番号法の逐条解説 [第2版]
番号法 (マイナンバー法) は、国民すべてにきわめて大きな影響を与える法律であり、その内容を正確に理解していないと、違法行為を行ってしまうことになりかねない。しかし、この法律は決してわかりやすいものではなく、また、既存の個人情報保護法制の特例を定めているため、一般法である個人情報保護法制の知識が番号法 (マイナンバー法) を理解する上で不可欠である。そこで、本書では、法律家でない一般の国民の方も読者として想定し、番号法 (マイナンバー法) の内容を理解していただけるように平易な表現を用いるように努めた。
また、国の行政機関の長、独立行政法人等、地方公共団体、地方独立行政法人、地方公共団体情報システム機構、情報提供ネットワークシステムを使用して情報連携を行う情報照会者?情報提供者は、プライバシー影響評価の一種である特定個人情報保護評価を行う義務があり、特定個人情報保護評価についての正確な理解が必要である。

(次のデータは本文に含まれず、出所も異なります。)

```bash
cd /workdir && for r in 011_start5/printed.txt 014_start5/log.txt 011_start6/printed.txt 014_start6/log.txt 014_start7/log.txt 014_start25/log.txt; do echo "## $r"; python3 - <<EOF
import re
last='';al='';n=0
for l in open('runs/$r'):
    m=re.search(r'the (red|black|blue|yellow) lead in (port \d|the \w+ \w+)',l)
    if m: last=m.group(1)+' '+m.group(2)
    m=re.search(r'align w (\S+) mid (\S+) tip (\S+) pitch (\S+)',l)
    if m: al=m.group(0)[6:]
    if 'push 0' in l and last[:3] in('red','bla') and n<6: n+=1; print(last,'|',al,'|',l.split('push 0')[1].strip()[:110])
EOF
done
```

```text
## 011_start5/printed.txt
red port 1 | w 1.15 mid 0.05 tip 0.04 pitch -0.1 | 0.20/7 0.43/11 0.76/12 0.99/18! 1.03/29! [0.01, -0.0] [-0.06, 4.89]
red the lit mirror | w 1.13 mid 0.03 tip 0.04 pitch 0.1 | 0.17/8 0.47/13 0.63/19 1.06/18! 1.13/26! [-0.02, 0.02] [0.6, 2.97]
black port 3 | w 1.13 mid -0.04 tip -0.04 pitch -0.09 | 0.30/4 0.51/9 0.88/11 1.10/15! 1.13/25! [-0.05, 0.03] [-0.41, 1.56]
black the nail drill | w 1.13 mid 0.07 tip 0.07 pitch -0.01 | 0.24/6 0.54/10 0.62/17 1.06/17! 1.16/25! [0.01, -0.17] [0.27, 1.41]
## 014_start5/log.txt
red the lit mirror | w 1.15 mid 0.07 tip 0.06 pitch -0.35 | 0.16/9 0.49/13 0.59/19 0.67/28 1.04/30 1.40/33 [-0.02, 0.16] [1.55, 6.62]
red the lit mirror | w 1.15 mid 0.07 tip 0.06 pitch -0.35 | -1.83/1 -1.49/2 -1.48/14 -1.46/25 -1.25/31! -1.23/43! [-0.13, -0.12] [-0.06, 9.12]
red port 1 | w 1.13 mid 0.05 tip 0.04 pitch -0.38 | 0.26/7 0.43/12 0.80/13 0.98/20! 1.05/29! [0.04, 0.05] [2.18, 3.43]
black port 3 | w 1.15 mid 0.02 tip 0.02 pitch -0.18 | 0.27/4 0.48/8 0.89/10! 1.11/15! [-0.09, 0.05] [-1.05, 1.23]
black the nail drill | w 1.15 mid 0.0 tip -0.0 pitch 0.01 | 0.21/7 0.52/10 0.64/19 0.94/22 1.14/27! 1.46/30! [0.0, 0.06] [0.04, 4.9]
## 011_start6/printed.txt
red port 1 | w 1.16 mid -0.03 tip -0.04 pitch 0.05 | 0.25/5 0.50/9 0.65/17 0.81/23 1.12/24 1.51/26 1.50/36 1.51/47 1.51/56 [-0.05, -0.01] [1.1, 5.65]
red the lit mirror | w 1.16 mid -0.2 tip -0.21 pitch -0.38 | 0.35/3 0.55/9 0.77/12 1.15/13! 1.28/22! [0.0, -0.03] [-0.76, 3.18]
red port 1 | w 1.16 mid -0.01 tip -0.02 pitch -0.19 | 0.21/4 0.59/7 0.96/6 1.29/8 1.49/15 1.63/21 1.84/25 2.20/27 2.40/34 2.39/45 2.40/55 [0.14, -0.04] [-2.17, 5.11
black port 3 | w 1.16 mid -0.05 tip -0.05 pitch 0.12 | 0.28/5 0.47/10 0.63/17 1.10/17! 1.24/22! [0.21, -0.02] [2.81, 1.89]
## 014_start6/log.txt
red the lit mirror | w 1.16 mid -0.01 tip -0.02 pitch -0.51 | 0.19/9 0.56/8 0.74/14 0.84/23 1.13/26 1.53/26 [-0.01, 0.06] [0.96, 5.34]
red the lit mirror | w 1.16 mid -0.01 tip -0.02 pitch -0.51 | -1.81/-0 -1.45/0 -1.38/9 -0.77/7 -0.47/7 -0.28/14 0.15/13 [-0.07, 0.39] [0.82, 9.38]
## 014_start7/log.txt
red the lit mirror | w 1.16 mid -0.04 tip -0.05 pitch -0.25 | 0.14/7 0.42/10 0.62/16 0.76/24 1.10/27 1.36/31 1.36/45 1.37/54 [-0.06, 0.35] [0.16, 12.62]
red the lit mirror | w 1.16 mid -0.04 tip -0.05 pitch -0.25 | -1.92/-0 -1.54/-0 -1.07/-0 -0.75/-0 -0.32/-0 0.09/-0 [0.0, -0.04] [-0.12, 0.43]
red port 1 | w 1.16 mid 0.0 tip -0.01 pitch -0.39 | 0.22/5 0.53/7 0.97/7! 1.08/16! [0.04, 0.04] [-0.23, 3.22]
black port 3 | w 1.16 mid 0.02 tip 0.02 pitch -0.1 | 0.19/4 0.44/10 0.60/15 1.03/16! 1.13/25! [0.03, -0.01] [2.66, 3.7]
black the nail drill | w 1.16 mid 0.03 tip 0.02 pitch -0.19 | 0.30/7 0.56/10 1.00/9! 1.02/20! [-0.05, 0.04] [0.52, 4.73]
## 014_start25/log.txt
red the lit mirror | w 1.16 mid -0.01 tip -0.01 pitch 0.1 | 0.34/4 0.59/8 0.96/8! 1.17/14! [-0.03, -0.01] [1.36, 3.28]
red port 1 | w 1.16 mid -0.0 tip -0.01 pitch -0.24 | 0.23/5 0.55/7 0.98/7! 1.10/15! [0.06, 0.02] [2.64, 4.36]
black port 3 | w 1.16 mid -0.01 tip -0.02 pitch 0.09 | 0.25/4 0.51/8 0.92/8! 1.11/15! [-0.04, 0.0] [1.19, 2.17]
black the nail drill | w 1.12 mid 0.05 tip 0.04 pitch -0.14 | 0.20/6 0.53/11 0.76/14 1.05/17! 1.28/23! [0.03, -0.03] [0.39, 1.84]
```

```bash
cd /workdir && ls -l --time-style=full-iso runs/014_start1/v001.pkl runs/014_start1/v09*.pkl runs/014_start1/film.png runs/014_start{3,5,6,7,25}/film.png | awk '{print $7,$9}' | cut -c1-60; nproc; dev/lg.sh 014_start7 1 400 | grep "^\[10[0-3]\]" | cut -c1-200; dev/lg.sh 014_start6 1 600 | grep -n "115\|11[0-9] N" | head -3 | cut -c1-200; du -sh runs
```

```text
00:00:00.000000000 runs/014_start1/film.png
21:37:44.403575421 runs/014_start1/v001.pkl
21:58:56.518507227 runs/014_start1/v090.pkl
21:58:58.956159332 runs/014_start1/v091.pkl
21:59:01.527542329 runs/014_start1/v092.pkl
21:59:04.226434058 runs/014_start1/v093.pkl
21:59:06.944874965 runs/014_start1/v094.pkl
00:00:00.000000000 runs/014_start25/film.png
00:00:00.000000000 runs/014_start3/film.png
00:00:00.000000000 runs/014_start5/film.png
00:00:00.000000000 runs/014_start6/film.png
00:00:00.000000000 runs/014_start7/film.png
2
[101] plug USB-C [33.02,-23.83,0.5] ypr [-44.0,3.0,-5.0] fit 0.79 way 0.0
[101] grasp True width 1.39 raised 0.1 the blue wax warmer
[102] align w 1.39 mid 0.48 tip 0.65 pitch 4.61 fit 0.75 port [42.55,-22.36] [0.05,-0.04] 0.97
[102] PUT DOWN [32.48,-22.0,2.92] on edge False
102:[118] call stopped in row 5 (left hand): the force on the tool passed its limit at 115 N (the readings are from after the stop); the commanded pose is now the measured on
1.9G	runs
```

さらに、番号法 (マイナンバー法) は、特定個人情報について、「行政機関の保有する個人情報の保護に関する法律」、「独立行政法人等の保有する個人情報の保護に関する法律」、「個人情報の保護に関する法律」の特例を定め、地方公共団体に対して、これらの3法および番号法 (マイナンバー法) の規定により行政機関の長、独立行政法人等および個人情報取扱事業者が講ずることとされている措置の趣旨を踏まえ、個人情報保護条例の改正その他の必要な措置を講ずることを義務付けている。以上のように、公的機関は、番号法 (マイナンバー法) の概要を知るにとどまらず、その詳細を理解する必要がある。本書では、このような公的機関の職員を念頭に置いて、できる限り詳しく番号法 (マイナンバー法) の解説を行うよう努めている。
特に、番号法 (マイナンバー法) についてこれまで講演等の場で受けた質問への回答を本書に豊富に盛り込んでいる。かかる質問は、本書の読者の多くも共有するものであると考えたからである。
第2版においては、2015年9月3日に成立した平成27年法律第65号による重要な法改正、番号法 (マイナンバー法) 施行令等の政令、「特定個人情報保護評価に関する規則」等の個人情報保護委員会規則、「特定個人情報保護評価指針」、「特定個人情報の適正な取扱いに関するガイドライン」等の指針についての解説も追記している。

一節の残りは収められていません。